“我看,倒不是我想养面首,反而是白公子想要养几个吧?今日来,可是钱不够了,跑来找我借钱来了?”宋枕朝黑着脸,皮笑肉不下笑道。
白衡轻笑一下,变戏法般地拿出一把扇子来,刷的一下打开,有一下没一下地扇着,对于她的讥讽却并不放在心上。
“这世间自有颜如玉,区区几个面首,可值得本公子费神来此借钱财?更何况,本公子可比你有钱。”
不过是开玩笑的一句话,可落入宋枕朝的耳中,却像是点上了火的火药一般,一下就将人儿引爆了。
宋枕朝倏地一下站起身来,指着门口道,“我的钱财我要如何花,那便是我的事情了,与白公子无关。既然白公子钱财多得是,那可要记得要养几个,免得公子不尽兴。”
“本姑娘乏了,现在还请白公子离开,擅闯女子闺房可不是什么大丈夫所为。”
赤药亦是奇怪的,可主子的事情哪儿用得着她们当奴才的操心,遂眼观鼻,鼻观口,口观心,假装自己并不存在。
宋枕朝突如其来的怒气让白衡有些许反应不过来,若是按照以往,不该是互相损几句么?怎今日如此反应?
见他呆愣愣地在原地不动,宋枕朝更是气不打一处来。既然他不愿意动,那可就别怪她了!
带着如此想法,宋枕朝撸起袖子,直接上前一步,动手推搡着白衡,“你赶紧给本小姐滚,本小姐现在一点儿不想看见你!”
越说,宋枕朝推得越是起劲。
忽然,一声闷哼响起——犹如被人点了穴,宋枕朝定定站在原地,一动不动,眼睛直勾勾地对着白衡瞧。
偌大的屋子瞬间安静,过来半晌,她才反应过来,“方才可是你哼了哼?”
白衡乃是何许人也?
手握禁军,又是个杀伐果断之人,又怎会愿意承认方才是自己哼了哼?
“宋枕朝,你年纪不大,耳朵却不大好使,什么闷哼,我可没听见。”
话虽如此说着,俊朗的脸庞却分明苍白了几许。
宋枕朝翻了个白眼,“这都什么时候了,你逞强给何人看?”
“快说,伤在哪儿了!”
因为担心与着急,好看的秀眉紧紧皱着,双手更是翻看着他的衣裳,企图找出一点能够证明他受了伤的蛛丝马迹出来。
瞧着她如此模样,白衡只觉得自己的心似是被什么东西轻轻击了一下,他问,“你可是在担心我?”
手上的动作一顿,她道,“我是担心我自己。你若是在我这儿伤了,我可还要负责任呢,那可麻烦了。
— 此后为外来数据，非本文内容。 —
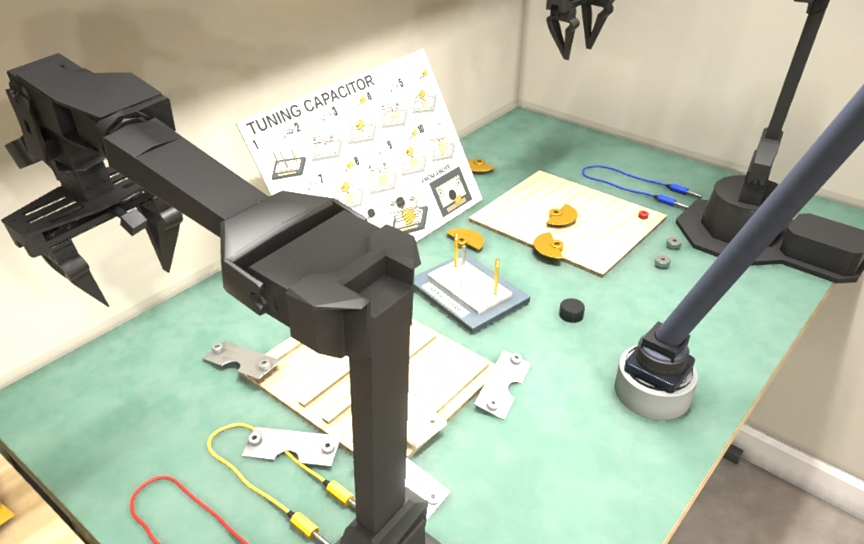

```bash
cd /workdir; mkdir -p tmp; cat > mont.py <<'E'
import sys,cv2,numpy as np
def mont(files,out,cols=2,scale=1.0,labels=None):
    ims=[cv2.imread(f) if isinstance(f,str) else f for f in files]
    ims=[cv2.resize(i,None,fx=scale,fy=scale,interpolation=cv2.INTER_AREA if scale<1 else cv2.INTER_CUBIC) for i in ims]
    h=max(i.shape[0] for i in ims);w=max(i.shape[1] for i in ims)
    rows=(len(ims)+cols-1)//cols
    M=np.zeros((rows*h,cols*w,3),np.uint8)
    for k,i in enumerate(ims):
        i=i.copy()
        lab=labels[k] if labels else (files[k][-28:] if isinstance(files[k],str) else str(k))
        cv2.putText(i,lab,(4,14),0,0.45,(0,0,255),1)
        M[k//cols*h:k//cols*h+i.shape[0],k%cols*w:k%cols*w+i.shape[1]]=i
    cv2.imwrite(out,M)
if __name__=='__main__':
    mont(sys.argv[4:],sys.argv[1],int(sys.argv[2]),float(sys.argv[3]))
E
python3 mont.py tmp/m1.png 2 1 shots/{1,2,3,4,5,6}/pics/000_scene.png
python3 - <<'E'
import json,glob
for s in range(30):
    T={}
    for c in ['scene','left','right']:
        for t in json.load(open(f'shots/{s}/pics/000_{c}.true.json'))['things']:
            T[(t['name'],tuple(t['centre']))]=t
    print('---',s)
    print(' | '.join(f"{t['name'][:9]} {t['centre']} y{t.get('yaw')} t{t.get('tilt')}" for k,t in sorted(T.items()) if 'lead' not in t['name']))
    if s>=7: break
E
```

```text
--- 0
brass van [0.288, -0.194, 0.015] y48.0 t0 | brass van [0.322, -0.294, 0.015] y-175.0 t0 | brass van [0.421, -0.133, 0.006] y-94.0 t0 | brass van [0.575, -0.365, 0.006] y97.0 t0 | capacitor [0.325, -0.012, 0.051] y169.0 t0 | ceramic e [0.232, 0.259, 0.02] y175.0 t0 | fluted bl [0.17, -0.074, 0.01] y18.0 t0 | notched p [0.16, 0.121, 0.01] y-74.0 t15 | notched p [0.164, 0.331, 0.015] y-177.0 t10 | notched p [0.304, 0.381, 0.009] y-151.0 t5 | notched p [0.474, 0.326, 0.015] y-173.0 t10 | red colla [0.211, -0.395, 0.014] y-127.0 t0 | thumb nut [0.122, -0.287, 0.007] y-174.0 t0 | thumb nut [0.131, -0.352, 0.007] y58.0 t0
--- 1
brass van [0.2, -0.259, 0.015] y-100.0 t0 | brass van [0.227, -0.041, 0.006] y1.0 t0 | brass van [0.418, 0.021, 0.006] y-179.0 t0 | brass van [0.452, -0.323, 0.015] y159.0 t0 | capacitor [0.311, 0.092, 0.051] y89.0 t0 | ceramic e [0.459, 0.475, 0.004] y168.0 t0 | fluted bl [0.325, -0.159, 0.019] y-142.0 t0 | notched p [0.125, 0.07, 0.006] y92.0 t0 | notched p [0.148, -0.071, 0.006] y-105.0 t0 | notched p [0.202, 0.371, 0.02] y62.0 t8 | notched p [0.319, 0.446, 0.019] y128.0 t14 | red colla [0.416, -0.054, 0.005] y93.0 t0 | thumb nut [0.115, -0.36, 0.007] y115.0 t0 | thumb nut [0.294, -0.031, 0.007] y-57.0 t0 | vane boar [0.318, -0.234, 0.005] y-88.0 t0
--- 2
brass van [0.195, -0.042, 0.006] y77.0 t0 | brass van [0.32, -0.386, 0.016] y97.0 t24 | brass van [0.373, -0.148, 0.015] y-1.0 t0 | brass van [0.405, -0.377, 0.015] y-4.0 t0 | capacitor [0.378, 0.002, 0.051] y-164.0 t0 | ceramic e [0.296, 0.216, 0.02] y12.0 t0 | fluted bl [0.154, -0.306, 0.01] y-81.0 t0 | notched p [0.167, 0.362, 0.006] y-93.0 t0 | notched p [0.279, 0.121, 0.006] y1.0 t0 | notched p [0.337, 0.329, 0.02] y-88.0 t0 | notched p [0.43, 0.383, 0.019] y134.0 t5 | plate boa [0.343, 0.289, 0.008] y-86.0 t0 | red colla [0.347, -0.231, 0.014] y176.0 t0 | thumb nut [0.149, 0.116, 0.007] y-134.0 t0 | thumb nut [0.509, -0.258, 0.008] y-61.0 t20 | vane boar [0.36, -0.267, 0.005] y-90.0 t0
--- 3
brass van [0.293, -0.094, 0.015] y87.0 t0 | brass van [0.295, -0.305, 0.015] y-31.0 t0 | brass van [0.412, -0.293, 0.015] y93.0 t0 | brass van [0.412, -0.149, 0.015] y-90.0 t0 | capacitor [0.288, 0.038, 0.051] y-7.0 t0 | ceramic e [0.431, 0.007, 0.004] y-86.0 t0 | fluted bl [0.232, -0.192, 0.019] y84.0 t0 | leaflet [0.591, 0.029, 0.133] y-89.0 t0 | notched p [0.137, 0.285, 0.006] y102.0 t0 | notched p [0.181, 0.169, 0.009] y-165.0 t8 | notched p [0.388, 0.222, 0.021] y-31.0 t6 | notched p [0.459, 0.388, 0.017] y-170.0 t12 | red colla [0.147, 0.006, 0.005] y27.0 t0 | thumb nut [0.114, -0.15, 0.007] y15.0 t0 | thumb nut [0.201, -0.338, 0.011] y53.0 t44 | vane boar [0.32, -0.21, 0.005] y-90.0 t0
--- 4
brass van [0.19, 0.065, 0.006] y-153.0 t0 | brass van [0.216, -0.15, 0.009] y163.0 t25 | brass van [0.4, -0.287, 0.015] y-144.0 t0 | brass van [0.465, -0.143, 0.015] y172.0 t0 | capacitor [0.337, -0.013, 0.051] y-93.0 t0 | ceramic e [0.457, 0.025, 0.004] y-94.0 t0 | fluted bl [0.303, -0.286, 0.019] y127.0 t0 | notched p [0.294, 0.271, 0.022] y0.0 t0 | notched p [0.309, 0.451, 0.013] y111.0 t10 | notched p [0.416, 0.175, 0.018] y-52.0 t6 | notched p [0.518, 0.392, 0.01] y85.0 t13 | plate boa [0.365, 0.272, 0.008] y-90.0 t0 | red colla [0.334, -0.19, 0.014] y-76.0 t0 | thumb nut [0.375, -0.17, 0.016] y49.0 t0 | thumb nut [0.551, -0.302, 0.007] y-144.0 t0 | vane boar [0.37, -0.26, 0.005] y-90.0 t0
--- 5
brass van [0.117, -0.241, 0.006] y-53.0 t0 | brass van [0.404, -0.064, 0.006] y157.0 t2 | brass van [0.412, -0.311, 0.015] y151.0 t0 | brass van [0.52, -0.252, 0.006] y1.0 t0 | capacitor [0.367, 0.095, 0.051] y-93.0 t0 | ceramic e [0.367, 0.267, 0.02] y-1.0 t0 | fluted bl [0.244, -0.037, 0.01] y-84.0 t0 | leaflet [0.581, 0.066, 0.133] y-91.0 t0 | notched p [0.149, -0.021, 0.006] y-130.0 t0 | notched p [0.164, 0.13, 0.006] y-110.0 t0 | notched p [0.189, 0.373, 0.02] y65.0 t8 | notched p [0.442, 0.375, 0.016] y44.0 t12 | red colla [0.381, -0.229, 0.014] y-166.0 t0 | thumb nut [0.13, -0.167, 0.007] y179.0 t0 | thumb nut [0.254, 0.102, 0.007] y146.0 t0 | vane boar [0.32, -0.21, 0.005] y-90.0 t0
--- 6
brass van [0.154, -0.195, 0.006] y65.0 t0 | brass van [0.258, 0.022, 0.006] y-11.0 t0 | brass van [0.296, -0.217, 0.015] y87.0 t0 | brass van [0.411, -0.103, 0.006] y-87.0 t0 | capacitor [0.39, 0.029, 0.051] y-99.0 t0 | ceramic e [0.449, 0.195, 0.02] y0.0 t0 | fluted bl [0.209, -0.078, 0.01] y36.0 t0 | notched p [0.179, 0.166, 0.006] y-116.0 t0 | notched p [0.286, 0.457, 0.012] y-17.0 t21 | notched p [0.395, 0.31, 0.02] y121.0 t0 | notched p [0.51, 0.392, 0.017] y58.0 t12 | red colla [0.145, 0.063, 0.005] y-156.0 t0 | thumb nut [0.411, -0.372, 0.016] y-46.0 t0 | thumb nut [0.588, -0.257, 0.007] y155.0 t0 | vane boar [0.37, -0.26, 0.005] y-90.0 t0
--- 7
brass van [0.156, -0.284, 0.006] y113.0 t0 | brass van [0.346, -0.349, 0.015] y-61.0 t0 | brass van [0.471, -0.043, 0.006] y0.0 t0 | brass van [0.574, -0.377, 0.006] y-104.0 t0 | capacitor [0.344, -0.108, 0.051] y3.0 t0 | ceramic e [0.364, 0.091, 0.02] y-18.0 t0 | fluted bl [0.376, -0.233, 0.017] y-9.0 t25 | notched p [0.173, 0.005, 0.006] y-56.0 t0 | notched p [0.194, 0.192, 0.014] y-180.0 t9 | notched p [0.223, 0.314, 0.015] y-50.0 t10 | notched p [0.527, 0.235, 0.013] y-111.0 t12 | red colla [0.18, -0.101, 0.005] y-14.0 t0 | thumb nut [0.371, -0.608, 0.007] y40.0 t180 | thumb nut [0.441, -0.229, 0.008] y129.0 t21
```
”
“……”他便不该有所期待。
“快说,伤哪儿了,怎么受的伤?”
宋枕朝是慌得,倒不是怕他在她这儿受的伤,不过是担心他的伤势罢了。
也不知道伤成什么模样了,这一件又一件的衣裳可是挡得稳稳当当,一点儿也瞧不出来。
“肩上!”白衡没好气道。
“你就不能小心些?”
嘴上挂着埋怨,脚下步子却朝着门口而去,“赤药,去找个大夫来,莫让人知道了。”
她得找人帮他瞧瞧伤口如何了,白衡对于她,终究有些不同。
赤药应了一声,便退了下去,再回来时,身后多了个背着药箱留着山羊胡的小老头。
“大夫,他受了伤,您给瞧瞧,可要开些什么药。”
“好的。”
……
一番查看下来,宋枕朝回了房,正好瞧见白衡穿好衣裳坐在椅子上,见她进来,还对她莞尔一笑。
这家伙撞鬼了?
宋枕朝蹙眉,便不再看他,“大夫,他伤得如何?”
大夫抬眸瞧了她一眼,又看了看白衡,后者似是什么也没感觉到,一副置身事外的模样。
大夫踌躇一下,道,“姑娘,这位公子并无大碍,不过是先前受的伤又裂开了。方才老夫已经为其处理了伤口,接下来只要喝点药,静养便可。”
没事便好。
宋枕朝松了口气,“赤药,送送大夫。”
“是。”赤药应了一声,便领着大夫出了门。
房间内,白衡坐于位子上,宋枕朝站于他的面前,四目相对,却是无言。
“说吧,如何受的伤?又是何人伤的?”
白衡武功极好,能伤到他的,可没几个人能做到。
“你可是在担心我?”白衡觉得自己大概是傻了,受伤不止,竟还因此而觉得开心?
宋枕朝没好气瞪他一眼,“你说与不说?若是不说,那现在便从我这儿滚出去!”
“哎,我说还不成么?”
此事白衡本就不曾打算隐瞒她多久。